M5S Alto Adige-Südtirol

Restitution day!

Restitution Day, con il M5S i soldi pubblici tornano al loro posto

L’impegno preso in campagna elettorale è stato rispettato: tornano nelle casse della Provincia  7.185 euro, circa la metà degli stipendi percepiti dal consigliere Paul Köllensperger nei primi tre mesi di questa legislatura.

Limitare gli assurdi costi che la politica ha in Italia e anche in Alto Adige, anche per questo è nato il Movimento 5 Stelle. Stipendi, indennità, trattamenti pensionistici, benefits, privilegi vari dei nostri politici costano alla collettività cifre spropositate che non hanno eguali in Europa: tutto questo deve avere un limite, anche considerando la qualità della classe politica che ci governa. Restituire ai cittadini le eccedenze è un impegno morale che il Movimento 5 Stelle si è assunto – unica tra le forze politiche, naturalmente – in autonomia, senza attendere i mille rinvii, distinguo, se e ma o leggi ad hoc che rendono troppo spesso le assemblee legislative, a tutti i livelli, delle paludi nelle quali si entra con i migliori propositi per poi non uscirne più. La politica deve tornare ad essere un impegno civile da assumersi con fatica e senso di responsabilità – e quindi per un periodo limitato della vita di un cittadino – non un mezzo rapido per arricchirsi.

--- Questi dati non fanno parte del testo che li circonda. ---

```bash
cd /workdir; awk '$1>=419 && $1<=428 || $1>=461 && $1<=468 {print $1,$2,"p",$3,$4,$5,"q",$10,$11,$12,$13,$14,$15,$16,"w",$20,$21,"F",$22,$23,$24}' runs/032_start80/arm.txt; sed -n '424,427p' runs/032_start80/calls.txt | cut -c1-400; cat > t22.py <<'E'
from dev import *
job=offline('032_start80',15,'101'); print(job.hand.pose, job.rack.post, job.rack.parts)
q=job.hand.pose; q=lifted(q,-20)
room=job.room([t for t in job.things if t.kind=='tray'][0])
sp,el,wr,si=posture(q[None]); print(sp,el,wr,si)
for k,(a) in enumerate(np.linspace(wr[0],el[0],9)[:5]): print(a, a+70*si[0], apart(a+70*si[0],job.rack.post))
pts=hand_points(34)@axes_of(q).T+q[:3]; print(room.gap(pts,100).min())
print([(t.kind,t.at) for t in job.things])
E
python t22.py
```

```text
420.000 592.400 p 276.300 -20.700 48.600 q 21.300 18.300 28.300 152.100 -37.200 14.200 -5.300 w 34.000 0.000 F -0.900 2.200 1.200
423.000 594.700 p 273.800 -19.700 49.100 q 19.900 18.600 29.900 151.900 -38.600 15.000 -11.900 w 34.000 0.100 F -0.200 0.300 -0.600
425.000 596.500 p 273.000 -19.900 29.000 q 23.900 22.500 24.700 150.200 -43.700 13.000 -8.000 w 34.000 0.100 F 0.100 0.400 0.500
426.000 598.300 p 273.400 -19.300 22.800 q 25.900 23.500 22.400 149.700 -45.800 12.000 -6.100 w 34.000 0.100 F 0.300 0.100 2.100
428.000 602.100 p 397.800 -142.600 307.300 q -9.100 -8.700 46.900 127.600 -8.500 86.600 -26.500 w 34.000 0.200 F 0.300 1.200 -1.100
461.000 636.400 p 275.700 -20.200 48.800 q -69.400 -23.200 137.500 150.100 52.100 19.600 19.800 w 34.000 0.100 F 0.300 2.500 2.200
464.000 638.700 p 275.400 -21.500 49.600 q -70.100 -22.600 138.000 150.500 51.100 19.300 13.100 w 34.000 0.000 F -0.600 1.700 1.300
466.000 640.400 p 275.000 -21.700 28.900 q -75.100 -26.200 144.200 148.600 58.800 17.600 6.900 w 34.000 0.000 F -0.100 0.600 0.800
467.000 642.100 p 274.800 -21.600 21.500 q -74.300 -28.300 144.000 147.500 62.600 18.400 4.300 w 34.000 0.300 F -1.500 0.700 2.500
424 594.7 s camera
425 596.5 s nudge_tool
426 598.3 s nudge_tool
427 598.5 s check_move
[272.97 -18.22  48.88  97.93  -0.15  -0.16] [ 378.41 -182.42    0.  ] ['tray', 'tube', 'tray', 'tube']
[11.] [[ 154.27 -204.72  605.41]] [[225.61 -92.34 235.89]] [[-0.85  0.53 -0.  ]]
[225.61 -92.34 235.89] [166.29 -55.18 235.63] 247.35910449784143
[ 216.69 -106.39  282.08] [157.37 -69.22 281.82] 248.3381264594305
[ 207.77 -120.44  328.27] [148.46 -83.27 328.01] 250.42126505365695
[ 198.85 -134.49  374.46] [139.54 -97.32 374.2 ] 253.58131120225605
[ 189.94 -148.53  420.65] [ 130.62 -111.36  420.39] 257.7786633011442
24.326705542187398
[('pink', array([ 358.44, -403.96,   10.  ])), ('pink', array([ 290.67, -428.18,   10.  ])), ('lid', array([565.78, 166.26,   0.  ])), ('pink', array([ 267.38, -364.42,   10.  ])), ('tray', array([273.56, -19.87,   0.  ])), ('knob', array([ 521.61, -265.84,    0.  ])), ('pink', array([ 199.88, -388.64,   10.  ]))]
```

Ecco il senso del primo Restitution Day in Alto Adige, che segue quelli già tenuti dal M5S in altre regioni e in Parlamento e che hanno permesso il ritorno nelle casse pubbliche di milioni di euro. E questi sono fatti, non le solite promesse. In campagna elettorale i candidati del Movimento si sono impegnati ad accettare di percepire 2.500 euro netti mensili e a restituire le eccedenze e questo è, senza bizantinismi, quello che è accaduto oggi. Anzi, si è andati oltre: la cifra (fino a 750 euro mensili) a disposizione per le spese di ogni consigliere non è stata utilizzata. Etica e stipendi faraonici non possono convivere.


 

Restitution Day: die 5-Sterne-Bewegung gibt die öffentlichen Gelder zurück!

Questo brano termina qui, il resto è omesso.